Anne Perry
El Brillo de la Seda
The Sheen on the Silk (2010)
El joven se detuvo en los escalones mientras adaptaba los ojos a las sombras. La luz de la antorcha que parpadeaba sobre la superficie del agua confería a los pasadizos de la gran cisterna subterránea la apariencia de una catedral medio anegada. Tan sólo era visible la parte superior de las columnas, que soportaban el techo abovedado. No se oía sonido alguno, salvo el susurro del aire húmedo y el eco amortiguado de un goteo en algún lugar oculto a la vista.
Besarión estaba de pie en la plataforma de piedra situada a escasa distancia por debajo de él, cerca del borde del agua. No parecía estar asustado, de hecho su bello semblante con su pelo negro ondulado reflejaba la calma y la serenidad, casi propias de otro mundo, de un icono. ¿De verdad eran tan absorbentes sus creencias?

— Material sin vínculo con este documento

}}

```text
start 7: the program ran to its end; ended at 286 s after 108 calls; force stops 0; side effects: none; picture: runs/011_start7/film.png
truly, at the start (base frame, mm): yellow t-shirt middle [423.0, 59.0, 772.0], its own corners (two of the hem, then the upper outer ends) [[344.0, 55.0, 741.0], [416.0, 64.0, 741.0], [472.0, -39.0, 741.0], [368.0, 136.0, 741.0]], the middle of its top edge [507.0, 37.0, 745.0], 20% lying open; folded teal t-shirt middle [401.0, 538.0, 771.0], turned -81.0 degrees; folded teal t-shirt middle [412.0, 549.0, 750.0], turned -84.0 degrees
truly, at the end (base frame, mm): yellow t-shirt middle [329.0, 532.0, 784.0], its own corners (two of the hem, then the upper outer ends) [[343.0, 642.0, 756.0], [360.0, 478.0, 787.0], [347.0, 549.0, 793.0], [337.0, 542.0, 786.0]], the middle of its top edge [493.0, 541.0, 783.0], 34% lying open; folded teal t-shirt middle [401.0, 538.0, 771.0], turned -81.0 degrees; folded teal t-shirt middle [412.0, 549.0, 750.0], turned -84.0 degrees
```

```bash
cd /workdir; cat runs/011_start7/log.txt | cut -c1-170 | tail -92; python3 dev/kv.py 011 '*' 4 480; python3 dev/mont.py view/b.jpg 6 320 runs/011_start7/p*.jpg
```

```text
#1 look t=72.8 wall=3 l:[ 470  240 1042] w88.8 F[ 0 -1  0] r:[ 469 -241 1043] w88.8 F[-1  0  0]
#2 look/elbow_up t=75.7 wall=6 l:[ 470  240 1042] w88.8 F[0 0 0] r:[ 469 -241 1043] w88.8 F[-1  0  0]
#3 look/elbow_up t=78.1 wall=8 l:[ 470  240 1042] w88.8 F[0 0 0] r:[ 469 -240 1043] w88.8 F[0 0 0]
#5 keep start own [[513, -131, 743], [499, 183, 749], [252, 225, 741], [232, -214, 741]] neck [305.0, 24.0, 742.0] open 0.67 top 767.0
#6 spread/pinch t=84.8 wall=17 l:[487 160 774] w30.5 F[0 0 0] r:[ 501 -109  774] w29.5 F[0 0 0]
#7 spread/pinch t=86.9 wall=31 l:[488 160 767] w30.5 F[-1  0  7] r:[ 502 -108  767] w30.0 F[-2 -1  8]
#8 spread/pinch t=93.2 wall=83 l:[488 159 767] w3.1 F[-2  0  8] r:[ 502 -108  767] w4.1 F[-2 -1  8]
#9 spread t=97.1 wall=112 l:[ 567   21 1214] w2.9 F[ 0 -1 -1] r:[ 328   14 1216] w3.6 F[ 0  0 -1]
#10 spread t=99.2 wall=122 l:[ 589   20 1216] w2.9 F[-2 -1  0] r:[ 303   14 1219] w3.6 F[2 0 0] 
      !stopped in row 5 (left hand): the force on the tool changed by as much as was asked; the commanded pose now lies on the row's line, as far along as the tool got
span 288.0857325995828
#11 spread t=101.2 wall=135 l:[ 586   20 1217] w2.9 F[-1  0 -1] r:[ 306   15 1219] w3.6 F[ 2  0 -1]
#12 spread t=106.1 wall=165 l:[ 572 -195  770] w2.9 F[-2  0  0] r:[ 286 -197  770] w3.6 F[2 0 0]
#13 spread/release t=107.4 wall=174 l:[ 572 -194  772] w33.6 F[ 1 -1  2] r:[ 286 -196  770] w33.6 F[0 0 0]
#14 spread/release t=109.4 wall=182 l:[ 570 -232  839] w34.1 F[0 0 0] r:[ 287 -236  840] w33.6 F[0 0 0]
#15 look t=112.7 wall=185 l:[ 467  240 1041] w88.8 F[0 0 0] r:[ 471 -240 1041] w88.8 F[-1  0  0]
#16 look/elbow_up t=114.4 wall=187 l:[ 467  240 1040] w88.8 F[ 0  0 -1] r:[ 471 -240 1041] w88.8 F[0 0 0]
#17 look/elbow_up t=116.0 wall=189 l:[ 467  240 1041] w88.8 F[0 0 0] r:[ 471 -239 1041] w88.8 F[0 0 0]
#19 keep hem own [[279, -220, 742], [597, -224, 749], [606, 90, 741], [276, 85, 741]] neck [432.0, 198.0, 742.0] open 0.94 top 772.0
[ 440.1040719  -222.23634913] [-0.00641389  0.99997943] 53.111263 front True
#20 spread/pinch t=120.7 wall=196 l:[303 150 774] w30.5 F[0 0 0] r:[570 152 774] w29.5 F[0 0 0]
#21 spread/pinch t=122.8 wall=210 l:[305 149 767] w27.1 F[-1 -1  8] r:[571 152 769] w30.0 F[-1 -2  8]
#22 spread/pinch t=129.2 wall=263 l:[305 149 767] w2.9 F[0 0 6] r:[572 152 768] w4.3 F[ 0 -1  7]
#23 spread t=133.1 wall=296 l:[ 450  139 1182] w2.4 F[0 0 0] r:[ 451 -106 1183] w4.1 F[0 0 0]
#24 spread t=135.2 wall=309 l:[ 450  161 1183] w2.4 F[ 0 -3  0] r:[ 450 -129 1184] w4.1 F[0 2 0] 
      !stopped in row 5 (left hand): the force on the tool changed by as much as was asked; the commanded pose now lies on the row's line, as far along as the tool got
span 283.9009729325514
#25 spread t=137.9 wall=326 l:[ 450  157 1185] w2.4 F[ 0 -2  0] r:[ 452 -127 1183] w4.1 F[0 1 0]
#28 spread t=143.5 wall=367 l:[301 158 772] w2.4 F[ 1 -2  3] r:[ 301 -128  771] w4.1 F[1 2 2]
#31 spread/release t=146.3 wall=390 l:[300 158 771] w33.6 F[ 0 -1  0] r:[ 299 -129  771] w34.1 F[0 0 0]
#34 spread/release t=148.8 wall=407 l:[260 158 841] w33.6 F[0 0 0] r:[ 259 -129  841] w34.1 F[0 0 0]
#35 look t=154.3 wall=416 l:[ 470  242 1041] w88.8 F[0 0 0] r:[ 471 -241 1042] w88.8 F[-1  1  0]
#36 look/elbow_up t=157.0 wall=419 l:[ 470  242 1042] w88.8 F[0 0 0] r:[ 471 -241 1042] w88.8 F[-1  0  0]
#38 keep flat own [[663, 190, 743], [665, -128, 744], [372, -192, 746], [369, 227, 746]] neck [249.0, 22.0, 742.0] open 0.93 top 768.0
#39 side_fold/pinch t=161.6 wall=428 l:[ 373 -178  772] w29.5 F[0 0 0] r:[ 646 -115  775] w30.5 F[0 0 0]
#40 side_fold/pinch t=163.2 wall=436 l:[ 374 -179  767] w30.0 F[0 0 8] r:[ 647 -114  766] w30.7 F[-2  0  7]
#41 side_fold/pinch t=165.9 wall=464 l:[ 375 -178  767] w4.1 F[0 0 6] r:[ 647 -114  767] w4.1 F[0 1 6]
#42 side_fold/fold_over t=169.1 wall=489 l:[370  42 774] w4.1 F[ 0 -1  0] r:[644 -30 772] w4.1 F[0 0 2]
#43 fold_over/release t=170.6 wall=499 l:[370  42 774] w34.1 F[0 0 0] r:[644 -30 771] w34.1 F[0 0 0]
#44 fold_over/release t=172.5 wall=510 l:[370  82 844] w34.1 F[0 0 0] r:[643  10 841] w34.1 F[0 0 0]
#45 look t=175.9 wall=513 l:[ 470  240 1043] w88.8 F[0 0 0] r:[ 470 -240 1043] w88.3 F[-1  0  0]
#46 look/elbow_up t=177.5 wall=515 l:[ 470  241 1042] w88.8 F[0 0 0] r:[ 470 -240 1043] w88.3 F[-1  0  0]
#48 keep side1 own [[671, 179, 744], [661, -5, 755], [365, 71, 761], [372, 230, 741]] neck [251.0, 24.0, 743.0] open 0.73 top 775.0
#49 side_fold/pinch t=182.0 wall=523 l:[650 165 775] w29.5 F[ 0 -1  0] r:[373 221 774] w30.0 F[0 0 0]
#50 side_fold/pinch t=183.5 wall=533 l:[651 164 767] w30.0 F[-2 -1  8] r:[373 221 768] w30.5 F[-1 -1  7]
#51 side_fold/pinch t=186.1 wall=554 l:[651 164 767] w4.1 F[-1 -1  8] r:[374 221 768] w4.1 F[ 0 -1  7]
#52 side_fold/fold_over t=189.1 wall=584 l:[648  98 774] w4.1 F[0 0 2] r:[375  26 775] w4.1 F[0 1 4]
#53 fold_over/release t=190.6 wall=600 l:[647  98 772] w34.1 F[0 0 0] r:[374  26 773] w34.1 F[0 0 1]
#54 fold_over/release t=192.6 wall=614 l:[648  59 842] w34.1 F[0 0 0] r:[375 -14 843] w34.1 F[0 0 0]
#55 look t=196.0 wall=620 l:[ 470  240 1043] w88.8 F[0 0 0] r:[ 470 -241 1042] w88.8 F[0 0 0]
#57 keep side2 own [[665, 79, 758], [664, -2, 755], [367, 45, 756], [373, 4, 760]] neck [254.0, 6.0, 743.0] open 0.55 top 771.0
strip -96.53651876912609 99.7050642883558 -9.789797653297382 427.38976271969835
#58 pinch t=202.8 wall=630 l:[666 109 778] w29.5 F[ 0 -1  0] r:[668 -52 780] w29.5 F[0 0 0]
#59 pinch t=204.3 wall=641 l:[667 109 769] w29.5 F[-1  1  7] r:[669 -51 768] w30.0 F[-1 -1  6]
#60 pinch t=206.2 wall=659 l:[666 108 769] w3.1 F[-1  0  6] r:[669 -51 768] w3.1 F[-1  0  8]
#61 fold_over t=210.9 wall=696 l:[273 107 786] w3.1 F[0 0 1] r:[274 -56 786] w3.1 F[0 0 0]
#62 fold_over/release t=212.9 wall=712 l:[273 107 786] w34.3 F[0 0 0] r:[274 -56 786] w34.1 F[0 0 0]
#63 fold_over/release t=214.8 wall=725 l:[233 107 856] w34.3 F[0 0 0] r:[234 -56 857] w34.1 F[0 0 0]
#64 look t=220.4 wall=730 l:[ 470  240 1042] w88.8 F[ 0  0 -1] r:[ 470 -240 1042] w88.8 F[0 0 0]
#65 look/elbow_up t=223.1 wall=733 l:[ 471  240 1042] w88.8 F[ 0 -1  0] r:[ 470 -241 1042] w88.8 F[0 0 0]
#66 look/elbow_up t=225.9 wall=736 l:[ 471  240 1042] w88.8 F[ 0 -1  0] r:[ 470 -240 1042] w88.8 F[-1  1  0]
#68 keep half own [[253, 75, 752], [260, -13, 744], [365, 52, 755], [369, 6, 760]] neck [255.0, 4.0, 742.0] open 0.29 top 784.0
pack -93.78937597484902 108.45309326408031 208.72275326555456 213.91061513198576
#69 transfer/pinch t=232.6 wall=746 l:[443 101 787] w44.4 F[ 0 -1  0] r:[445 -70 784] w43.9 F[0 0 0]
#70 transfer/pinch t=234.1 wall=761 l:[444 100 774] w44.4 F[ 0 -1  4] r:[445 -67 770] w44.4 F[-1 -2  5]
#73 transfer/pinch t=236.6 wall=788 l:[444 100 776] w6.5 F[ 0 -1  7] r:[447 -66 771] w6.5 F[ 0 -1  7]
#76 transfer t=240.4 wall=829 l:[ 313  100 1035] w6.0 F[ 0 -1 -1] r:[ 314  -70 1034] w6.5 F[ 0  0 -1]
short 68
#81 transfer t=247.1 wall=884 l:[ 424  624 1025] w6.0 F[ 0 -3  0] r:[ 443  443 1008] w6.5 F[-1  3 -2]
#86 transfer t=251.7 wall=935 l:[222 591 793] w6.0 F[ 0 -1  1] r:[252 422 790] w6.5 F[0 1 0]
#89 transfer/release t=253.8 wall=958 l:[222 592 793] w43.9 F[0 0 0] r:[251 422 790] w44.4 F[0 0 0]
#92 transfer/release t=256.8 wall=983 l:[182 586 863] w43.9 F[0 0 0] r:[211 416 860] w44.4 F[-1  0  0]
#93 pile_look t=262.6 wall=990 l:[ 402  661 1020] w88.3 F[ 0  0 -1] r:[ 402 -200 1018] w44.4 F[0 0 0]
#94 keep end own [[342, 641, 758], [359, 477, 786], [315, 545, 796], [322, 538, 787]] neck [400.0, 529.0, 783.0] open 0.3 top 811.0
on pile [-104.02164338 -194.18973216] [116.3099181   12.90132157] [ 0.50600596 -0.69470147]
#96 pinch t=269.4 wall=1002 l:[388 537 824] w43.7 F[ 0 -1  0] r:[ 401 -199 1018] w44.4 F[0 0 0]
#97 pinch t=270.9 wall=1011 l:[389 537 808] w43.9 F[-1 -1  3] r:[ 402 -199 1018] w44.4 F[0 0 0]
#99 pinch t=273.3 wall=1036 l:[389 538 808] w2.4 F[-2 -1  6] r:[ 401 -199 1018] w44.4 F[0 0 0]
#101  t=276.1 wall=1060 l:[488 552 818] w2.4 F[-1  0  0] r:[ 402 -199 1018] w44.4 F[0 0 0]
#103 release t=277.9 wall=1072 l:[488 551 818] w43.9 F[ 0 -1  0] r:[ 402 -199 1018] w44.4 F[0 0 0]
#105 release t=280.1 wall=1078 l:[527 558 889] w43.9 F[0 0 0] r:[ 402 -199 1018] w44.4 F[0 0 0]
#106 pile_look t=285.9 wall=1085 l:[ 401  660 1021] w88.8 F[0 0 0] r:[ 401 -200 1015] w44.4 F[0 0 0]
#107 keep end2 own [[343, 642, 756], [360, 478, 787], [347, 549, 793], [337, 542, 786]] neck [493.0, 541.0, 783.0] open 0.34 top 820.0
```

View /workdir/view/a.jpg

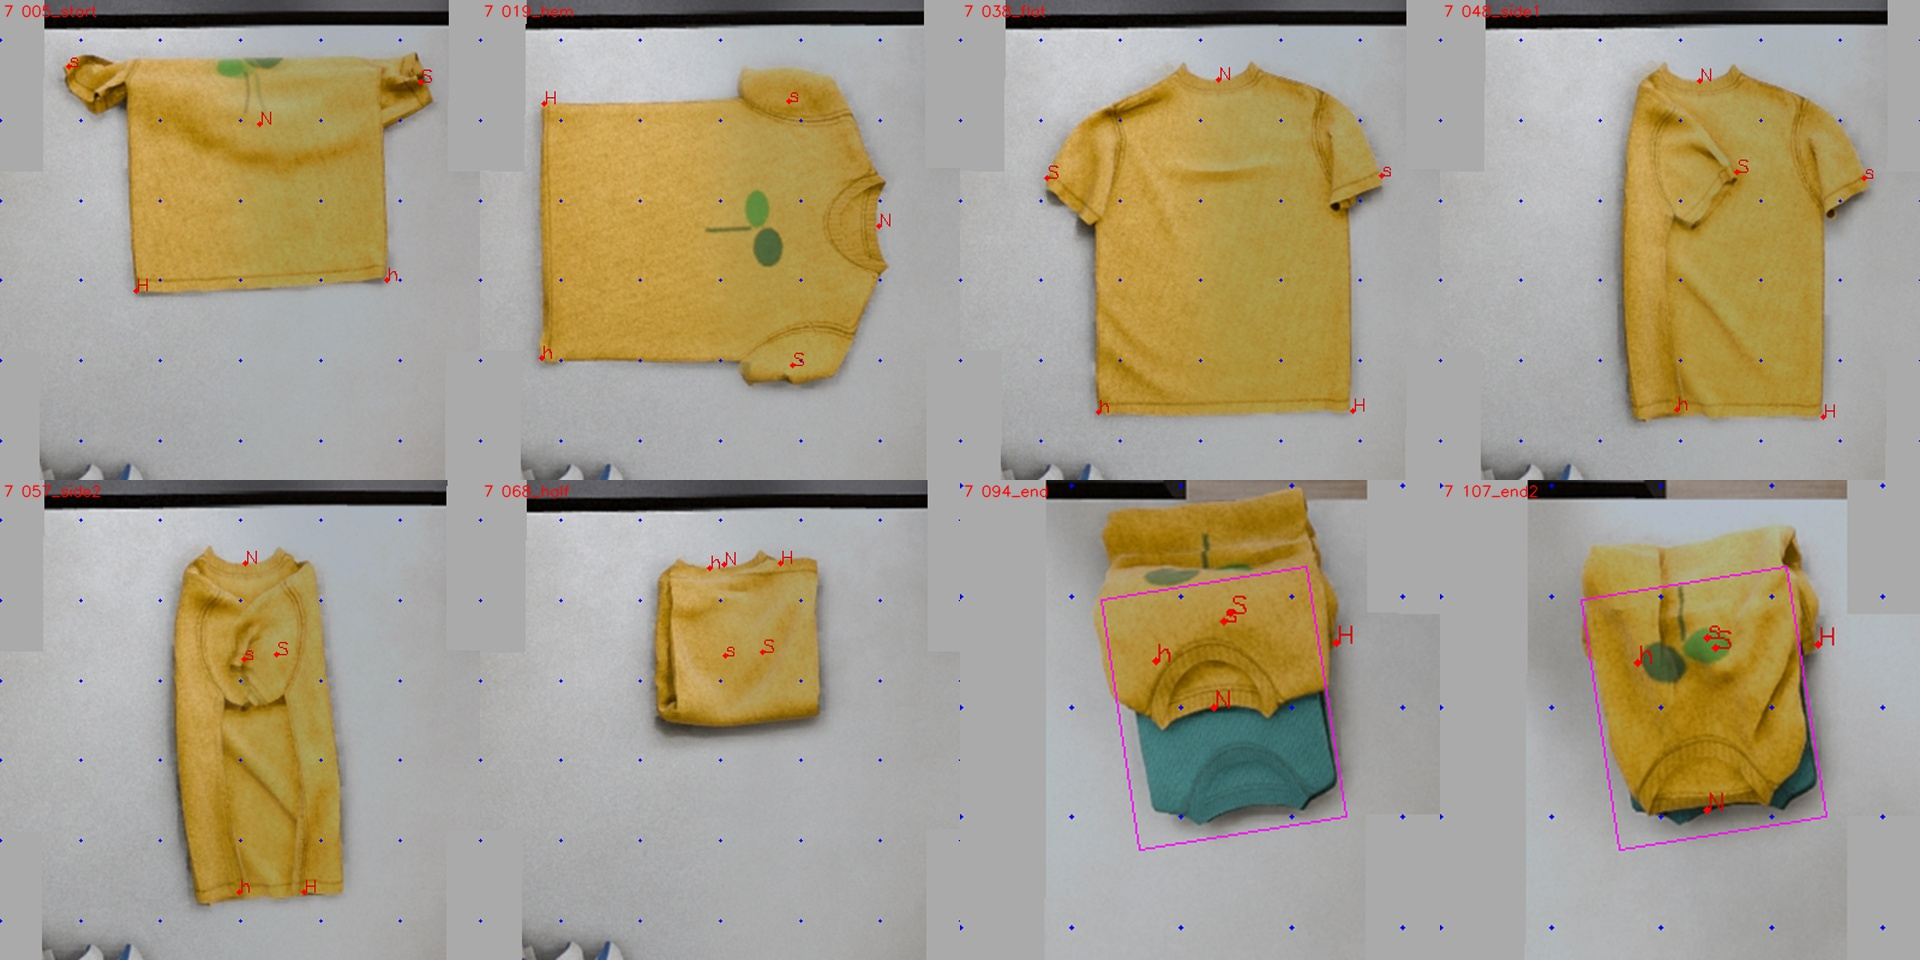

Suplicó a Dios si no existía un modo de evitar aquello, incluso a esas alturas. El joven tenía frío. El corazón le retumbaba en el pecho y notaba las manos agarrotadas. Había ensayado todos los argumentos, pero seguía sin estar preparado. No lo estaría nunca, pero ya no quedaba tiempo, mañana sería demasiado tarde.
Bajó otro peldaño más, y Besarión se volvió, con las facciones contraídas un instante por el miedo, para a continuación relajarlas al reconocer al intruso.
– ¿Qué sucede? -preguntó un poco cortante.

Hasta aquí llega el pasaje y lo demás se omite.